Editorial from The Zimbabwean, 4 Sept 2009
The decision by President Robert Mugabe last week to grant
amnesty to more than 1 500 prisoners in order to ease congestion in jails more than anything else demonstrates all that is wrong with Zimbabwe’s leader.
His total failure to appreciate the urgency of the disaster that is Zimbabwe today, is made worse by utter contempt for the lowly minions that we ordinary Zimbabweans must be in his eyes.
Announcing the amnesty, Ministry of Justice permanent secretary David Mangota said Mugabe had finally acceded to pleas by prison officials to grant the amnesty as a “short-term relief option to try and contain some of these challenges seriously and negatively impacting on the effective and efficient administration of prisons”.

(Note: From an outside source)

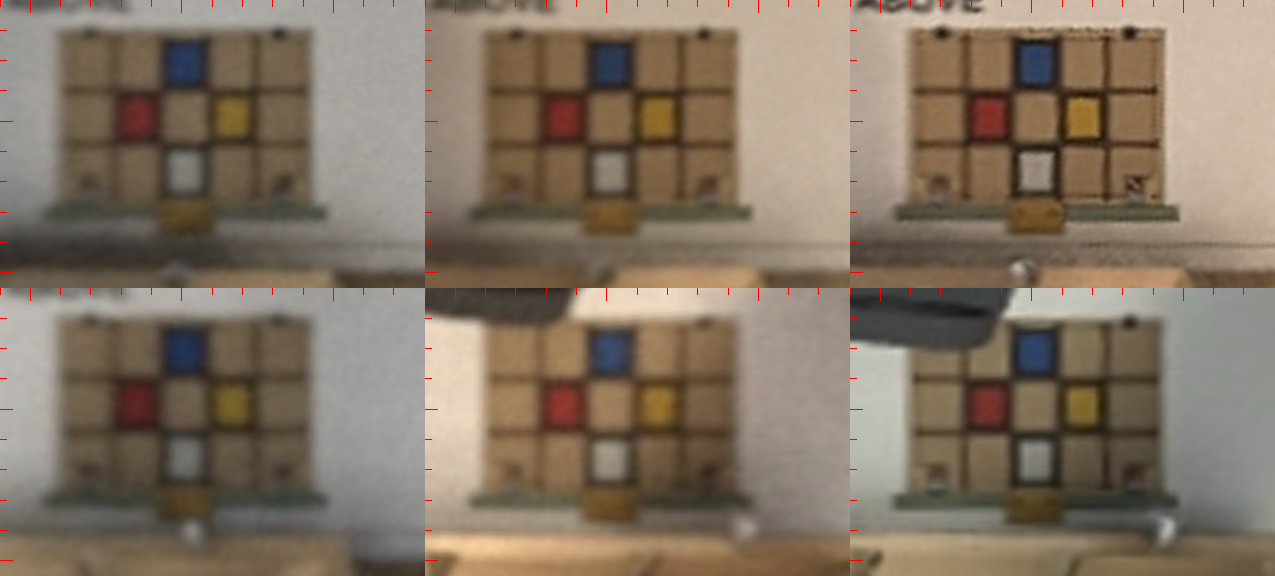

Really? Where has the President been living that he is realising only now that the country’s under-funded and over-crowded jails are essentially death camps where, to use Judge President Rita Makarau’s words, all inmates face death from disease and hunger.
In April, a South African television documentary showed shocking images of half-naked, skeletal prisoners wasting away from hunger and disease that were smuggled from some of Zimbabwe’s jails.
What did the government (read Mugabe and Zanu (PF) who control the justice system) do?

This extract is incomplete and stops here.